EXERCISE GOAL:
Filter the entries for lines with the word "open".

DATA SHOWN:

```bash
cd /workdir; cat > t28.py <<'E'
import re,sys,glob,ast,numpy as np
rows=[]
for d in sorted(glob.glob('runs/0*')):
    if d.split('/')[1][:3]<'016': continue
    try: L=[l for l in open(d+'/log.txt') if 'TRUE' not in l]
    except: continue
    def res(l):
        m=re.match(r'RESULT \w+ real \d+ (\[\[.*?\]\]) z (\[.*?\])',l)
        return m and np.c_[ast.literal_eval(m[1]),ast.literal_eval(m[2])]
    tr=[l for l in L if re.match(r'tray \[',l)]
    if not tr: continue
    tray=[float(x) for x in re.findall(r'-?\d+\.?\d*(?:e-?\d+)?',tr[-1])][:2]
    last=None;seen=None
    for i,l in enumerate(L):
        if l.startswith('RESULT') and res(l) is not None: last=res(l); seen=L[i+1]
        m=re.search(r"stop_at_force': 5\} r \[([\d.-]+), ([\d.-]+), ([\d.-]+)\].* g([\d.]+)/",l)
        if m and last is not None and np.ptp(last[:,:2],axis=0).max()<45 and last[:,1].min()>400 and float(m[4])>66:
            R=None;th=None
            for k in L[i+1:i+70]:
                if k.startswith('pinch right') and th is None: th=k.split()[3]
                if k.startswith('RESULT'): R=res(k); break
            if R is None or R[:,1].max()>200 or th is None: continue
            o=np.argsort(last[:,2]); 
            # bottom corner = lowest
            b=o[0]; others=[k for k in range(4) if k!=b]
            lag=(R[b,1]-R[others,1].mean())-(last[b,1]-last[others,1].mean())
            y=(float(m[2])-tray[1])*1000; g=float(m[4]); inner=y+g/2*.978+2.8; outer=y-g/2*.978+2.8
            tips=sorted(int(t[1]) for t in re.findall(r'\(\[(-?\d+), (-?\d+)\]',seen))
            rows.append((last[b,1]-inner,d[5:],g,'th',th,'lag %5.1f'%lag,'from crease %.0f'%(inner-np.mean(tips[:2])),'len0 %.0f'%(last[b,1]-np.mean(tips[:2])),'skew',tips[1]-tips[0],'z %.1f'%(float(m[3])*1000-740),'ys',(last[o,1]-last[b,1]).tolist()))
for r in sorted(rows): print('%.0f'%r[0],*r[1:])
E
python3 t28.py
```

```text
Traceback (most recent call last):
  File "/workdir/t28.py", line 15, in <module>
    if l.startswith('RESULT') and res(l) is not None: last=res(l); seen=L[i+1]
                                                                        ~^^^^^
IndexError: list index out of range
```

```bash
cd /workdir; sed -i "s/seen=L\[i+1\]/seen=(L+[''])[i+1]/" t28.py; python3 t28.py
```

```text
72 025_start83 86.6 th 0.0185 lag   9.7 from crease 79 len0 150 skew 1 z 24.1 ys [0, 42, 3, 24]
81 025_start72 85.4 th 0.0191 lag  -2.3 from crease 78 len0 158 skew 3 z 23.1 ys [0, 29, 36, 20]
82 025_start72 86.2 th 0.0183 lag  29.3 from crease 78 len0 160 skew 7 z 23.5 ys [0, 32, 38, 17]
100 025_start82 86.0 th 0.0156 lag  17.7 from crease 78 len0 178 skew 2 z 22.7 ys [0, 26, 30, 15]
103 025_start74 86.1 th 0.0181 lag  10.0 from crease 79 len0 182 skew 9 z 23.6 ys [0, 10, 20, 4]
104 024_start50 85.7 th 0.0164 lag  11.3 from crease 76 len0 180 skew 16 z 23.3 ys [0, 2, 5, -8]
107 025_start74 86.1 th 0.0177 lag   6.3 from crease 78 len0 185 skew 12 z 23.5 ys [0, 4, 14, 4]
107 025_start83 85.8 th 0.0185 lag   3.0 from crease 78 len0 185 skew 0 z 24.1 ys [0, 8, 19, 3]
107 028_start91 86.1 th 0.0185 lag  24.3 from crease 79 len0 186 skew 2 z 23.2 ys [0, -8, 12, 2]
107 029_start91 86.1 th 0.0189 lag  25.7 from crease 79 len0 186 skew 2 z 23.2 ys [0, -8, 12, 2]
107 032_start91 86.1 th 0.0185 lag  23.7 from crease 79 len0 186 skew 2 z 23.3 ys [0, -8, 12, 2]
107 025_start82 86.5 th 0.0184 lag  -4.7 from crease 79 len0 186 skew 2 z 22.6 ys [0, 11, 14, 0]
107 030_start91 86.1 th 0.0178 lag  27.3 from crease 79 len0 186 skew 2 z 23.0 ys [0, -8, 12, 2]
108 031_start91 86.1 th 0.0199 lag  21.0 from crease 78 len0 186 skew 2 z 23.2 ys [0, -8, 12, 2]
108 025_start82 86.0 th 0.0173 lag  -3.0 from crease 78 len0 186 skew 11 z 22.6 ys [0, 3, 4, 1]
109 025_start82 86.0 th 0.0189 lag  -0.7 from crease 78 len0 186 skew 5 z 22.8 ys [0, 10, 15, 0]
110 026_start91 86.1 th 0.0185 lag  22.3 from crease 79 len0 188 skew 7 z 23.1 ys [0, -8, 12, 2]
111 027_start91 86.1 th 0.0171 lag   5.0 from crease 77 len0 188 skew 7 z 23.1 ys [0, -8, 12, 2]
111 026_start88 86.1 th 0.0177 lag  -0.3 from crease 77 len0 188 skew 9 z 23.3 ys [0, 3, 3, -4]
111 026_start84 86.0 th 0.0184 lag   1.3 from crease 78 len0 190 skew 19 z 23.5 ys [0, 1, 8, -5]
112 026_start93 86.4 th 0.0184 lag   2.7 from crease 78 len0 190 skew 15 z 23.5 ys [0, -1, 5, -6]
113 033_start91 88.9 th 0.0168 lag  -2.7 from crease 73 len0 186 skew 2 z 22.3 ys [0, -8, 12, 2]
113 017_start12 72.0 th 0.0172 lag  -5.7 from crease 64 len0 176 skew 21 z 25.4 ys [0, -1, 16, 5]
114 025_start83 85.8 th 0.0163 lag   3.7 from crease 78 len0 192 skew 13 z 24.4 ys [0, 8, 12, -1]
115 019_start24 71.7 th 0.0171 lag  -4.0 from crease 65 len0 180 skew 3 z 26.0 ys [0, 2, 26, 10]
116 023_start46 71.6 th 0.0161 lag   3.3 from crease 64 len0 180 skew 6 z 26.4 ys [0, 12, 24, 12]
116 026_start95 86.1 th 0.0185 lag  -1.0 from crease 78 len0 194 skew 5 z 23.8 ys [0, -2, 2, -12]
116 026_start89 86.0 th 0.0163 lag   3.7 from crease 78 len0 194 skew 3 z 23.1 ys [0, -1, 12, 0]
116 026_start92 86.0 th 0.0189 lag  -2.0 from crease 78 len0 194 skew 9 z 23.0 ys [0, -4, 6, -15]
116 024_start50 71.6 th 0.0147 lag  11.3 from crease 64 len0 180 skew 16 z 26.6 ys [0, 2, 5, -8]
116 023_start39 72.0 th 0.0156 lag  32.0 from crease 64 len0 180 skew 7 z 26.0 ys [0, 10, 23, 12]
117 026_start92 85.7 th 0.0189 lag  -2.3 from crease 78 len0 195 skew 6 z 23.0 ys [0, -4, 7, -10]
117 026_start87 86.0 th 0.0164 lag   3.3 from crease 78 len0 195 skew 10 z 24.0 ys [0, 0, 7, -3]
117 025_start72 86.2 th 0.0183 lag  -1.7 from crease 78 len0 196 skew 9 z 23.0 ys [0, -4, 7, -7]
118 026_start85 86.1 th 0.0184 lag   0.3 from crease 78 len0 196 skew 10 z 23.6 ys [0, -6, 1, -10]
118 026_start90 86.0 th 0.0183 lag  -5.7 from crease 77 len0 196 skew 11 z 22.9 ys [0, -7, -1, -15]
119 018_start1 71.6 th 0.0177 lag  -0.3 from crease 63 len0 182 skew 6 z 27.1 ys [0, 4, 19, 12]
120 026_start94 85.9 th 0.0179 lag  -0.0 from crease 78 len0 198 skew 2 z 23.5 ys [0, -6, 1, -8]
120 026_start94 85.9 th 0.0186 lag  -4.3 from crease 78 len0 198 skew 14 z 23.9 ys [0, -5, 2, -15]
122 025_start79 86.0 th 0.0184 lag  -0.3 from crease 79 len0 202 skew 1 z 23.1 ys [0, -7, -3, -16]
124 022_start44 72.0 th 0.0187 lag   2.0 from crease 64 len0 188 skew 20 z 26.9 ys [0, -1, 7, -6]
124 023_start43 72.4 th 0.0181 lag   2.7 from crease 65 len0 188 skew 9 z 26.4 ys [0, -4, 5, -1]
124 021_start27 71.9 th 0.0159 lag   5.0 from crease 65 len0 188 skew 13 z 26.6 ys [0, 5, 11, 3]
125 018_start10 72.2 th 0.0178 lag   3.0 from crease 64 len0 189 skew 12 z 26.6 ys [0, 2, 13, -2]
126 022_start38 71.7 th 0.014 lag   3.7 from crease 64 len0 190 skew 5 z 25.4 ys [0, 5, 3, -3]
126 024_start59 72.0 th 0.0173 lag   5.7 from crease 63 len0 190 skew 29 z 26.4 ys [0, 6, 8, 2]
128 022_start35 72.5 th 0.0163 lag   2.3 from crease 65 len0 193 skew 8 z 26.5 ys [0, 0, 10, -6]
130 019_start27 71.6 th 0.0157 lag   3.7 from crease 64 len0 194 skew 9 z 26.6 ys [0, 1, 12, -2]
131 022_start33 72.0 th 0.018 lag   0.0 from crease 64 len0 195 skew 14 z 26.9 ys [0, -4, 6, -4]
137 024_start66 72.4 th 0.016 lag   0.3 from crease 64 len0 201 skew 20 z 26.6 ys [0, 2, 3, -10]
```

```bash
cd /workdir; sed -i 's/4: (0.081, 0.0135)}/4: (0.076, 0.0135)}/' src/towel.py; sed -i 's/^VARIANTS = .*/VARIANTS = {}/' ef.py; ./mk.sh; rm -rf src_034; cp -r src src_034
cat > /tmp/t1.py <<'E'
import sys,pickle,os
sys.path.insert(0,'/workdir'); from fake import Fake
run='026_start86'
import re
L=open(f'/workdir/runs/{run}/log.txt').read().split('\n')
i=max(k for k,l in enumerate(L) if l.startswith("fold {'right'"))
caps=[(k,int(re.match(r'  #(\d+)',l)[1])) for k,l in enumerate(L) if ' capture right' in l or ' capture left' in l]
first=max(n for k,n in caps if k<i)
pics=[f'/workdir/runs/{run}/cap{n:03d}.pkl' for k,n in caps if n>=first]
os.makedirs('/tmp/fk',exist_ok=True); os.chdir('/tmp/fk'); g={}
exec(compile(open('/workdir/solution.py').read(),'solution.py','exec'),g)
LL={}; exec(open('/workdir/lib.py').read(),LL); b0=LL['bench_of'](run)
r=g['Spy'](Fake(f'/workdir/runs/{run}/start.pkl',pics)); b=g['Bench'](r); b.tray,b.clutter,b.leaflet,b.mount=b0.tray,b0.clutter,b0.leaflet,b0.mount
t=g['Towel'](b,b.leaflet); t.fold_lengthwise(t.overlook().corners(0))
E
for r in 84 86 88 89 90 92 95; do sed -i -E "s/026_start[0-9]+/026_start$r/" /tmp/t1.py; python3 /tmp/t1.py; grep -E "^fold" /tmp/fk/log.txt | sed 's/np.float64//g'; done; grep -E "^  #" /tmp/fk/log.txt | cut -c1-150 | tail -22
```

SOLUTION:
    try: L=[l for l in open(d+'/log.txt') if 'TRUE' not in l]
L=open(f'/workdir/runs/{run}/log.txt').read().split('\n')
exec(compile(open('/workdir/solution.py').read(),'solution.py','exec'),g)
LL={}; exec(open('/workdir/lib.py').read(),LL); b0=LL['bench_of'](run)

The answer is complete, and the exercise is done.